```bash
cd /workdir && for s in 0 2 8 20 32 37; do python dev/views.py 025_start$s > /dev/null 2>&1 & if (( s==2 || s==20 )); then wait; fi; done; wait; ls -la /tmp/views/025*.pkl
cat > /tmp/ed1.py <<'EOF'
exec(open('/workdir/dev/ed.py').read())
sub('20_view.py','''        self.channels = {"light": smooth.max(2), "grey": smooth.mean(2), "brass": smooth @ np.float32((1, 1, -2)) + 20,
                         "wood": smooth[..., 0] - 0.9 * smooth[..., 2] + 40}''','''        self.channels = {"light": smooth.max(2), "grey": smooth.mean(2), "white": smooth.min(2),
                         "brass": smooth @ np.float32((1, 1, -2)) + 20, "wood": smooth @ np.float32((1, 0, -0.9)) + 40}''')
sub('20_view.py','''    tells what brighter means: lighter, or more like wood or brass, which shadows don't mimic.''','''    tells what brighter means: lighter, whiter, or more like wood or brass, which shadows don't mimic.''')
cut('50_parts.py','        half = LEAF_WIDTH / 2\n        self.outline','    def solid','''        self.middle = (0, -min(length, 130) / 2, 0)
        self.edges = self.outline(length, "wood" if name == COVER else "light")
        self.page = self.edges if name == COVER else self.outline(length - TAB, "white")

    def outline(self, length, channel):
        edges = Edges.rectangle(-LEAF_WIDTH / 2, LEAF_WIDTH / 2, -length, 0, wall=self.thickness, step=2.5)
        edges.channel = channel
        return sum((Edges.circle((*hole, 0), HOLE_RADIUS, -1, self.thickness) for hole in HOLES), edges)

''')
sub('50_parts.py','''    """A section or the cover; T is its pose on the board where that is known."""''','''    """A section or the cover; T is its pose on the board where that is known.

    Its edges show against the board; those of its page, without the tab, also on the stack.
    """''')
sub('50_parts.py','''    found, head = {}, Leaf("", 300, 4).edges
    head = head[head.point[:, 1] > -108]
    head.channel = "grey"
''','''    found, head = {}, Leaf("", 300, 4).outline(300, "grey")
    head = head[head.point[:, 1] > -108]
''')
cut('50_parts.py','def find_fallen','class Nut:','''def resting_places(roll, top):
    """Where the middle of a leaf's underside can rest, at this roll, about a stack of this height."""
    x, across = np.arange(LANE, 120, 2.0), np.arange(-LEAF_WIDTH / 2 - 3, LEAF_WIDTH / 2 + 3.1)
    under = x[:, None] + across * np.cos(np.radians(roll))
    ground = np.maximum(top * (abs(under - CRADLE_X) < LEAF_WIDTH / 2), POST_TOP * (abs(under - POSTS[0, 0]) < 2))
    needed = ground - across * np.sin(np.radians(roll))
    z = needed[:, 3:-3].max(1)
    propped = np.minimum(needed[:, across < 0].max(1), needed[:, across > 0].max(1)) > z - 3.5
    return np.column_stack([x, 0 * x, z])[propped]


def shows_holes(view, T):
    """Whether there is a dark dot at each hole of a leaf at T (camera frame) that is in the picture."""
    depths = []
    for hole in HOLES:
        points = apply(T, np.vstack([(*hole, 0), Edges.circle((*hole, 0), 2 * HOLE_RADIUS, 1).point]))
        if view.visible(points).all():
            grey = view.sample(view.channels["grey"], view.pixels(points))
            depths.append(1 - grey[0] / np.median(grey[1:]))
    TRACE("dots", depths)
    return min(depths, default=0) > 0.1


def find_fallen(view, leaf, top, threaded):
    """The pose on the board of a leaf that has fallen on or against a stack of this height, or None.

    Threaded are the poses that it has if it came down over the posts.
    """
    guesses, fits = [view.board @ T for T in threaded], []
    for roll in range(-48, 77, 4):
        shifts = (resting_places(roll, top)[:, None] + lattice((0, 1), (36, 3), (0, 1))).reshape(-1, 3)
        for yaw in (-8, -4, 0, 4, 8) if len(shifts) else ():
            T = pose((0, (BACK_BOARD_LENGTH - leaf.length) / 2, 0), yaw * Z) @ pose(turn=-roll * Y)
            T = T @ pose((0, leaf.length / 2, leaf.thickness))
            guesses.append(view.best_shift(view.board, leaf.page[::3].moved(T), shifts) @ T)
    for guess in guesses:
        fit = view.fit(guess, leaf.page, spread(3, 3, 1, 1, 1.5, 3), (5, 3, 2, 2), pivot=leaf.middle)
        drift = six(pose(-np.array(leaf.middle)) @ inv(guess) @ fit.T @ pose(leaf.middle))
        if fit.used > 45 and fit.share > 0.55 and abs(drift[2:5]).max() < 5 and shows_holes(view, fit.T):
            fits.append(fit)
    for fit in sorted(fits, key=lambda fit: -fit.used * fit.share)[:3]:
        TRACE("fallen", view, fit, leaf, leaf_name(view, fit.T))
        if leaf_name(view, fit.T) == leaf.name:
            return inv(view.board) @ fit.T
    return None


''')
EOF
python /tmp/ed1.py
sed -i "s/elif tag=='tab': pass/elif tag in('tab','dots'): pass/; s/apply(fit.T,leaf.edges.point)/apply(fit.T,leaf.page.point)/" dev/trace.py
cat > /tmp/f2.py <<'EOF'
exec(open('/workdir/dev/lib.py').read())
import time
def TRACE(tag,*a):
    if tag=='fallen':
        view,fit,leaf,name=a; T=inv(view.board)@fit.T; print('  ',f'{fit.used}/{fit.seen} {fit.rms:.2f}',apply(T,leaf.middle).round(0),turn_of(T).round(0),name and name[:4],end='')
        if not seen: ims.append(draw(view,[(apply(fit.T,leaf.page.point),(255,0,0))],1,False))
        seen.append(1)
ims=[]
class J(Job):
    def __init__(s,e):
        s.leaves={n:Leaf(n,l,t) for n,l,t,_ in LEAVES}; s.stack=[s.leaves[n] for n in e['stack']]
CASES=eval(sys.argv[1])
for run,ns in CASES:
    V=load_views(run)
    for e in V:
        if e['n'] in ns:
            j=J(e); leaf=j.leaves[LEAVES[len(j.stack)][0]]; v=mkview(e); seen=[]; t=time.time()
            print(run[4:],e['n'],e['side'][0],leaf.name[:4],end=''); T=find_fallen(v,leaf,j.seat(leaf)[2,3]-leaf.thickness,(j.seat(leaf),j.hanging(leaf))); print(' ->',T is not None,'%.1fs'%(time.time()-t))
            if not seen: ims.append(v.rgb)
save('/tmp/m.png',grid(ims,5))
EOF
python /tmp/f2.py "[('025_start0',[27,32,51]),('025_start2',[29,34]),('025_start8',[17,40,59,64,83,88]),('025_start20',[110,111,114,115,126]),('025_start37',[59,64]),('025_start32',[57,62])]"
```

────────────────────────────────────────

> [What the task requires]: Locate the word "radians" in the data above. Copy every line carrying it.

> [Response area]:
    under = x[:, None] + across * np.cos(np.radians(roll))
    needed = ground - across * np.sin(np.radians(roll))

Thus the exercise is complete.